Сейчас в России только два оркестра будоражат воображение: ГСО РТ со Сладковским и пермская MusicAeterna с Теодором Курентзисом. На переднем плане картины с условным названием «Симфоническое дело в современной России» не намеренно, а стихийно нарисовалось следующее: художественный руководитель Пермского театра оперы и балета отдельной строкой работает над симфоническими записями Чайковского (два года назад выпустил диск со Скрипичным концертом, а минувшей осенью — Шестую симфонию), а буквально в эти декабрьские дни исполняет в рамках российского турне Седьмую симфонию Шостаковича, тогда как художественный руководитель симфонического оркестра Татарстана после записи всего симфонического Шостаковича всерьез подступил к оперному Чайковскому.
Понятно, что у каждого из этих дирижеров свой подход и свои творческие мотивации. Но примагниченность обоих к Чайковскому и Шостаковичу завораживает, не правда ли?
Играть известные произведения, словно открывая их заново, невероятная по сложности задача. Курентзис в своих интервью намекает, что ощущает себя кем-то в роде медиума композитора. Сладковский чаще ссылается на дисциплину строгого следования авторскому тексту. Но самое любопытное в том, что, добиваясь непредсказуемых результатов, оба с разных сторон приходят к одному и тому же: угадыванию той музыки, тех авторов и тех произведений, которые как воздух необходимы нашей сегодняшней жизни, черпающей в безотказности художественного результата некую гарантию или хотя бы иллюзию стабильности.

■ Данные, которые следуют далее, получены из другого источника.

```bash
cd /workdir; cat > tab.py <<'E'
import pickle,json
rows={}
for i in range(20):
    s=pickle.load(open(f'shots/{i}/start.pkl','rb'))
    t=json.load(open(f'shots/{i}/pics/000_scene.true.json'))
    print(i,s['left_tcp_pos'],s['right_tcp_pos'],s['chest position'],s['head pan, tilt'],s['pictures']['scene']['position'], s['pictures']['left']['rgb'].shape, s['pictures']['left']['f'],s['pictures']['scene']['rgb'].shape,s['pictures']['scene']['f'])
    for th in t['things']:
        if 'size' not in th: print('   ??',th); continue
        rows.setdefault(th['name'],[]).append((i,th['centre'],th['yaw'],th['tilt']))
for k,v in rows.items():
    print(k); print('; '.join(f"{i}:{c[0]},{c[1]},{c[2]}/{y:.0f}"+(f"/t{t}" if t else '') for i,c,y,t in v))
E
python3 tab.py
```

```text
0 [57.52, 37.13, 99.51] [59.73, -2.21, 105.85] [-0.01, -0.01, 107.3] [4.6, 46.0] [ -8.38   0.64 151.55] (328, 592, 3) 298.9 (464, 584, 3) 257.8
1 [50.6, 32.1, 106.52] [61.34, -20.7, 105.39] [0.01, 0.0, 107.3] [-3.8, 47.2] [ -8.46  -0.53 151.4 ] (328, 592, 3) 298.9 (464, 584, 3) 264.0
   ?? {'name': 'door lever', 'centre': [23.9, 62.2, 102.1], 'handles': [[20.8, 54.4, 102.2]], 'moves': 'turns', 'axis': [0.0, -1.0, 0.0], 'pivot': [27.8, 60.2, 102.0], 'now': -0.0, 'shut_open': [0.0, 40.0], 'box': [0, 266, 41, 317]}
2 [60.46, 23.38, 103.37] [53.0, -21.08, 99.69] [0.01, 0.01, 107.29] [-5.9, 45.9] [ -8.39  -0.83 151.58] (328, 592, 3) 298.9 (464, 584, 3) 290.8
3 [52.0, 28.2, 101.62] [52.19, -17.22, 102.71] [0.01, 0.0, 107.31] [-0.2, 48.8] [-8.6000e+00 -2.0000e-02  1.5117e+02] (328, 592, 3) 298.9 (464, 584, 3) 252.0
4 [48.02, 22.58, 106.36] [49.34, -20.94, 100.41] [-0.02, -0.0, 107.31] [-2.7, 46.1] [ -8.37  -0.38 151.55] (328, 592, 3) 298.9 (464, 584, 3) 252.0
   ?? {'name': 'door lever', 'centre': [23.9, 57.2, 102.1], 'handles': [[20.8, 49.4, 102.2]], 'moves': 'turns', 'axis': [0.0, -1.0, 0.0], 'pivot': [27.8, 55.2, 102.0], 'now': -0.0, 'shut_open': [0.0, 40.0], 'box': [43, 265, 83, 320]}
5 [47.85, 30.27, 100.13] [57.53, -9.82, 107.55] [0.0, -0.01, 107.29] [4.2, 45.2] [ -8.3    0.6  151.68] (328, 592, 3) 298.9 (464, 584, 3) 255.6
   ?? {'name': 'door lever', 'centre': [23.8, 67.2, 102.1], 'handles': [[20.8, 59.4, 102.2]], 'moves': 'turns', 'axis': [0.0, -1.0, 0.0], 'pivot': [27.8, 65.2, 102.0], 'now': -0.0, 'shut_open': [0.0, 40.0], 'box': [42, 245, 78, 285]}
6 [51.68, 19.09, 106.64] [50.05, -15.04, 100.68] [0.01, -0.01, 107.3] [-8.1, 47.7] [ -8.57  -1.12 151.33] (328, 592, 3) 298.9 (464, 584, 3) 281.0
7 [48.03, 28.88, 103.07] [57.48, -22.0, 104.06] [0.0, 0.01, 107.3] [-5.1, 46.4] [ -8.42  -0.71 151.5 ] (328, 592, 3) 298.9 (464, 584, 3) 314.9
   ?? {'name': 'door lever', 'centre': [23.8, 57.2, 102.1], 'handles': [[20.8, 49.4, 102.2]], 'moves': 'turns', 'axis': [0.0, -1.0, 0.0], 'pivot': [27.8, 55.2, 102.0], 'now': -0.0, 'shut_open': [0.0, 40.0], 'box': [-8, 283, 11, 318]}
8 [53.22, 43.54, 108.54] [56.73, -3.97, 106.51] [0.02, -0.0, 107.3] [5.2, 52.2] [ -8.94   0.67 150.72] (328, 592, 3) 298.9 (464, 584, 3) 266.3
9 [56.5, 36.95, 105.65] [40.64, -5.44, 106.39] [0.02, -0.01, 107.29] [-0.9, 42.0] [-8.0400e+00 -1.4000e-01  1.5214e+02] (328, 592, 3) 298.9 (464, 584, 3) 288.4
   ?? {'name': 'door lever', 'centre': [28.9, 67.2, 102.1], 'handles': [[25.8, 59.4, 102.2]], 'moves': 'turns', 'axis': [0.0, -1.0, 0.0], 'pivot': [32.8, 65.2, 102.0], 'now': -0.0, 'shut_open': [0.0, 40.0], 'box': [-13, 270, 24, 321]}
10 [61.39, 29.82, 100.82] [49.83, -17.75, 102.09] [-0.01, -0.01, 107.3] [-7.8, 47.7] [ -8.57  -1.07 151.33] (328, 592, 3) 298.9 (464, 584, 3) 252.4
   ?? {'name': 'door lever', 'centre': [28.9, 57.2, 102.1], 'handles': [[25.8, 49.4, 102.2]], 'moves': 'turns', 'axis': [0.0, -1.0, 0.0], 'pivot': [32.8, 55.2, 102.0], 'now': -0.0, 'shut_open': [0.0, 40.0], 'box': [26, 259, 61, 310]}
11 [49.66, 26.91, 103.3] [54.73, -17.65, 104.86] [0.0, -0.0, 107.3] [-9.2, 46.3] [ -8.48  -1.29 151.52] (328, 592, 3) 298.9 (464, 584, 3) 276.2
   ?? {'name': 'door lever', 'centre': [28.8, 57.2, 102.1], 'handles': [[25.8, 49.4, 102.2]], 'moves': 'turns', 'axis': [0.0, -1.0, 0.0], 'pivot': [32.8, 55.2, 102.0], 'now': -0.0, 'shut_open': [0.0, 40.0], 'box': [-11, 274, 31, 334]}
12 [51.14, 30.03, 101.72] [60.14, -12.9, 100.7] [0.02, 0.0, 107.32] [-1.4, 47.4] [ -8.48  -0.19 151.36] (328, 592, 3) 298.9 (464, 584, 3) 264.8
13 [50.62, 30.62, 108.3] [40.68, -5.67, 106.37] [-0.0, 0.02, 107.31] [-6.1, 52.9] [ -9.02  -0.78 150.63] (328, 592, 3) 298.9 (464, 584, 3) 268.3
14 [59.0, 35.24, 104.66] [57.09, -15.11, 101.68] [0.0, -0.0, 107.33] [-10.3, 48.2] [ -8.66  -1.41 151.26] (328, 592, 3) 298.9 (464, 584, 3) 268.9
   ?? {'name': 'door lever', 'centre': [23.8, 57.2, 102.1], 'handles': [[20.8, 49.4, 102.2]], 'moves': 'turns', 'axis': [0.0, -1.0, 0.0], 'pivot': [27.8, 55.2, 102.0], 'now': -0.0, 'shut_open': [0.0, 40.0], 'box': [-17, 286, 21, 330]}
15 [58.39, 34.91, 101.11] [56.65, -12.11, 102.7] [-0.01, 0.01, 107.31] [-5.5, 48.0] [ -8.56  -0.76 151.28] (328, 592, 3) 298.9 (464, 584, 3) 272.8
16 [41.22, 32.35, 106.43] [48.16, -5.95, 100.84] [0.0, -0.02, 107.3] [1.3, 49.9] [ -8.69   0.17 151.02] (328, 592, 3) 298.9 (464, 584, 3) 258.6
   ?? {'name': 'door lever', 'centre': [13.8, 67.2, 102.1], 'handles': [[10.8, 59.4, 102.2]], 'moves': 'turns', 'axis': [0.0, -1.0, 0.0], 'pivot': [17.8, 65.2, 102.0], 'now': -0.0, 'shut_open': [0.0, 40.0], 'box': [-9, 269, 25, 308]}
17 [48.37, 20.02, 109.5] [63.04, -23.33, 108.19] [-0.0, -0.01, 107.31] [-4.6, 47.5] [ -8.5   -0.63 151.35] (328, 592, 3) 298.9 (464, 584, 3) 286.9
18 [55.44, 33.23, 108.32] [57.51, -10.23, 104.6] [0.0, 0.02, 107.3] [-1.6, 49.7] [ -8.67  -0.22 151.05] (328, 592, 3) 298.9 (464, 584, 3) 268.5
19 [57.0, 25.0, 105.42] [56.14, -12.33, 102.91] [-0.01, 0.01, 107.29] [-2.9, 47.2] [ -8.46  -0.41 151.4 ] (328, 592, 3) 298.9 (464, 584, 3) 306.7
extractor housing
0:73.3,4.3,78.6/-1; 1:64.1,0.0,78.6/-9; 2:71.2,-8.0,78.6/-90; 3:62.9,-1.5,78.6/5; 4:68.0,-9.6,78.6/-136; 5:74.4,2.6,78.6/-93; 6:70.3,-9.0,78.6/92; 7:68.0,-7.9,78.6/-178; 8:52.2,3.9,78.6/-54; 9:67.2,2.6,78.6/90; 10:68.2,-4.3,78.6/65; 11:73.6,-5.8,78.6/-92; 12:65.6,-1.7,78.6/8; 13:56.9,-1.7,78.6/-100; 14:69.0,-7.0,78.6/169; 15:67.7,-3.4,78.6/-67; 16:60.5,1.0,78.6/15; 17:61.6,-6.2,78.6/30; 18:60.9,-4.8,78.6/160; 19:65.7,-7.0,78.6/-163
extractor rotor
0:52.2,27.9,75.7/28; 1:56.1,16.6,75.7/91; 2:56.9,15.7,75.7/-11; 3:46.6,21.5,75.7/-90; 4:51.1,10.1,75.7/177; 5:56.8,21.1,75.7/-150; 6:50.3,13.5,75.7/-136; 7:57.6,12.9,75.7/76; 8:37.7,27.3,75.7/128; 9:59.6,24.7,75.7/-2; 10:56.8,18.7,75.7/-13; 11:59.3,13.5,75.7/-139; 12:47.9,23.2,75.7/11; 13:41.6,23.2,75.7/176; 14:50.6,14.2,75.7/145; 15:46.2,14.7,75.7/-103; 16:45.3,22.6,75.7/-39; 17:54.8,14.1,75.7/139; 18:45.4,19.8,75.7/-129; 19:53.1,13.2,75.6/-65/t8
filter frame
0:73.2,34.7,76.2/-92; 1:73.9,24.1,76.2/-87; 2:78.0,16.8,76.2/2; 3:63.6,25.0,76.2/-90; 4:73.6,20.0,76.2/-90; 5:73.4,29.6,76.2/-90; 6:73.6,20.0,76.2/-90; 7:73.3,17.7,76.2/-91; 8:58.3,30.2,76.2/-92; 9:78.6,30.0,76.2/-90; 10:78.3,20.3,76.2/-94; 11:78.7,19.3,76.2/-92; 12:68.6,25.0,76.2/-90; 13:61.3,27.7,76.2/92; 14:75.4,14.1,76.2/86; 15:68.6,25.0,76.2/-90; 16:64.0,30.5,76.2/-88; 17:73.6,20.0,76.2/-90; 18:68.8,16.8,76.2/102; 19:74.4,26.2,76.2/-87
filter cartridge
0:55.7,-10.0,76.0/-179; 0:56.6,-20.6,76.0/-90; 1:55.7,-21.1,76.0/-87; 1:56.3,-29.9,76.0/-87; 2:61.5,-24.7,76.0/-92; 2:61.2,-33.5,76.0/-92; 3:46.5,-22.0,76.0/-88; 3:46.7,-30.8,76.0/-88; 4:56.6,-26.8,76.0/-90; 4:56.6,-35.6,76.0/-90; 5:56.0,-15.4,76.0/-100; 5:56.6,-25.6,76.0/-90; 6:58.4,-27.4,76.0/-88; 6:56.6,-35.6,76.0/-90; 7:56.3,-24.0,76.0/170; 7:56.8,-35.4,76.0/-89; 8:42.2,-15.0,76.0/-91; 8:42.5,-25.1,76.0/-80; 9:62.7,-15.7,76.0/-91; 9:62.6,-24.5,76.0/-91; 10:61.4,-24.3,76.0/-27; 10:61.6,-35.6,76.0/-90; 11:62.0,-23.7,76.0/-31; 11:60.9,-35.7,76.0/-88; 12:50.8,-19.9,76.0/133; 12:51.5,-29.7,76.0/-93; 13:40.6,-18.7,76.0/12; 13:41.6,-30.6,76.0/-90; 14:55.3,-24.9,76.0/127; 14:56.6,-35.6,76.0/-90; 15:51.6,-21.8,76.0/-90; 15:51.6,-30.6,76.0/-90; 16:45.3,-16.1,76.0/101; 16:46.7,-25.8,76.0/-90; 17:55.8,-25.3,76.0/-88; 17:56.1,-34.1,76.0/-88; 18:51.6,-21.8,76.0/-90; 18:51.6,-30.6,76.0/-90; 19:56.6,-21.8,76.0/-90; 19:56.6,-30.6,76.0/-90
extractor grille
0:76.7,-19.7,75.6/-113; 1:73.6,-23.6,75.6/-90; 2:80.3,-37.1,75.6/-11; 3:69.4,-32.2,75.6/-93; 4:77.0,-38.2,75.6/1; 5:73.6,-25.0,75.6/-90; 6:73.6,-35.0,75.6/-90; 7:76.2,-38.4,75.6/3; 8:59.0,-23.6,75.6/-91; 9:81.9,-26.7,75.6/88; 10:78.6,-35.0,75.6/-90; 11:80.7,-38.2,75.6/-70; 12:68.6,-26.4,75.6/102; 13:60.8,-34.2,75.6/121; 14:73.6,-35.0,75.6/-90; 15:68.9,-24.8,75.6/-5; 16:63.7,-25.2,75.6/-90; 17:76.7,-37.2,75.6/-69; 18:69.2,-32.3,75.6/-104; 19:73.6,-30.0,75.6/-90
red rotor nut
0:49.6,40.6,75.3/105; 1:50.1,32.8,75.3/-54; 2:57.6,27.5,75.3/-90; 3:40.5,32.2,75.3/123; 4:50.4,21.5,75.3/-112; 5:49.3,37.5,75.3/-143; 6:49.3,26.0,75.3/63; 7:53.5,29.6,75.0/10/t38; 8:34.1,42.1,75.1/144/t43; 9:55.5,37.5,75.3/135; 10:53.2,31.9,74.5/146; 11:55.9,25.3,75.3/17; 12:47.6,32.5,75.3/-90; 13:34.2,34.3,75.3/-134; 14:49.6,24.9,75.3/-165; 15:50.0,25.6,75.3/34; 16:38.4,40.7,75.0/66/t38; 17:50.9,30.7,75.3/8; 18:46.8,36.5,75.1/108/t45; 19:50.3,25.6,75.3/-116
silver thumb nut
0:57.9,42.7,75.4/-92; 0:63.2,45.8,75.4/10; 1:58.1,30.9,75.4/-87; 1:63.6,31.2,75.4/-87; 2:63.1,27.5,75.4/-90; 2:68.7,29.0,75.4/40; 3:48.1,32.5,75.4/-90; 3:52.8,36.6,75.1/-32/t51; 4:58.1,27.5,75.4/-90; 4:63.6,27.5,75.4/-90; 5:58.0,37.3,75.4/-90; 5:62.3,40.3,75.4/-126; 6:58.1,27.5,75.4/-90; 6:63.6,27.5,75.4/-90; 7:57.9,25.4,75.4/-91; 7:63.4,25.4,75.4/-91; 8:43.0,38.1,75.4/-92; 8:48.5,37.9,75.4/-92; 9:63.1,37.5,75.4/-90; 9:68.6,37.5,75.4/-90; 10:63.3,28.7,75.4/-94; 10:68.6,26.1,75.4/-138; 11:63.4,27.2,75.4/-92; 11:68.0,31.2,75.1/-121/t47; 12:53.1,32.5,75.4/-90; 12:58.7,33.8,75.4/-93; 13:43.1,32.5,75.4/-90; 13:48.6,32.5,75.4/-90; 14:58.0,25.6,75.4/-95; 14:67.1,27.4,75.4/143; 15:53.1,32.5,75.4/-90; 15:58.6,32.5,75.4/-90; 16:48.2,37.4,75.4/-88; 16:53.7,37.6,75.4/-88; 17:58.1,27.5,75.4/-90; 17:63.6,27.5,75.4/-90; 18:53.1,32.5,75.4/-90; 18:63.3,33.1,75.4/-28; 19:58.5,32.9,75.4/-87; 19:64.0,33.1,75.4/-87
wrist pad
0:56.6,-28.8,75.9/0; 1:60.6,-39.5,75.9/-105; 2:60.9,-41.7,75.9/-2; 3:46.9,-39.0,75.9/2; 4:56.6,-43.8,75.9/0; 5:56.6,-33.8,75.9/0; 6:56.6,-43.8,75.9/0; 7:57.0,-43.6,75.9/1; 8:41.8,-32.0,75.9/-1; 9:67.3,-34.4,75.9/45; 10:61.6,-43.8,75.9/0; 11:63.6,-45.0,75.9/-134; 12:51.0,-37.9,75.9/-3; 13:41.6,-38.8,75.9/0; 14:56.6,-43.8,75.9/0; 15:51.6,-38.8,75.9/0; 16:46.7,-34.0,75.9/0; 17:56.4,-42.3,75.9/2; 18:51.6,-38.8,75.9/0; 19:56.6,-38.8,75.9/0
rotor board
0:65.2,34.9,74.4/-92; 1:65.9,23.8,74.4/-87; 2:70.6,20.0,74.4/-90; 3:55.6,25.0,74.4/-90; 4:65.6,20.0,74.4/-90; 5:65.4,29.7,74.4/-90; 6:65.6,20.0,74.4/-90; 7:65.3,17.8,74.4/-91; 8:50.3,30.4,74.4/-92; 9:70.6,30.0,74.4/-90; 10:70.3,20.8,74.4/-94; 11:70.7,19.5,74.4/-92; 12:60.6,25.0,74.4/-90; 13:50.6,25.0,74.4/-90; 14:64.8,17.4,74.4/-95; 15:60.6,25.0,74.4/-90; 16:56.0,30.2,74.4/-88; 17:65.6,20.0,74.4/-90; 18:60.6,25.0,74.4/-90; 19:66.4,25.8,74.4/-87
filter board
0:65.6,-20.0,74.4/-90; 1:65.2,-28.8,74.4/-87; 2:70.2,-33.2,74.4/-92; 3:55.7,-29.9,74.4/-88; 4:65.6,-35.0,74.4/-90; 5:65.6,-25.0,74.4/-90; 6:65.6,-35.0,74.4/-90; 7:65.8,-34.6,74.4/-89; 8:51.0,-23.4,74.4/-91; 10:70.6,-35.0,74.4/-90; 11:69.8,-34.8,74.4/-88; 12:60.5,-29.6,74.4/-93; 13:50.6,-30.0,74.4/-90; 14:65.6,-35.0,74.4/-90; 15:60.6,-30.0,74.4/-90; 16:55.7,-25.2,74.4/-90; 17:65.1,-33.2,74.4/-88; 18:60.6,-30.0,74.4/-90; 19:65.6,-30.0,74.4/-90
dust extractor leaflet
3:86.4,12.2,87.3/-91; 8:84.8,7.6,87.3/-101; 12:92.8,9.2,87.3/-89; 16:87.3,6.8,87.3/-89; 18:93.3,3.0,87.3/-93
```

На сегодня ГСО РТ со Сладковским действительно гарантирует фирменный звук плюс тонус, нерв, энергию и головокружительное чувство эмоциональной безграничности, которые ничем не заменить и трудно с чем-либо спутать. На крыльце служебного входа в Большой зал консерватории после «Иоланты» группа слушателей восторженно сравнивала московское исполнение с состоявшимся двумя днями ранее в Казани, в Большом концертном зале им. Сайдашева. Когда Натан Рахлин в 1966 году создавал свой казанский оркестр, он вряд ли мечтал о том, что полвека спустя на симфонический оркестр Татарстана люди из Москвы и Петербурга будут ездить, чтобы послушать оперу Чайковского «Иоланта», а критики скромно позволят себе мечтать о записи ГСО РТ со Сладковским если не опер, то хотя бы всех симфоний Чайковского.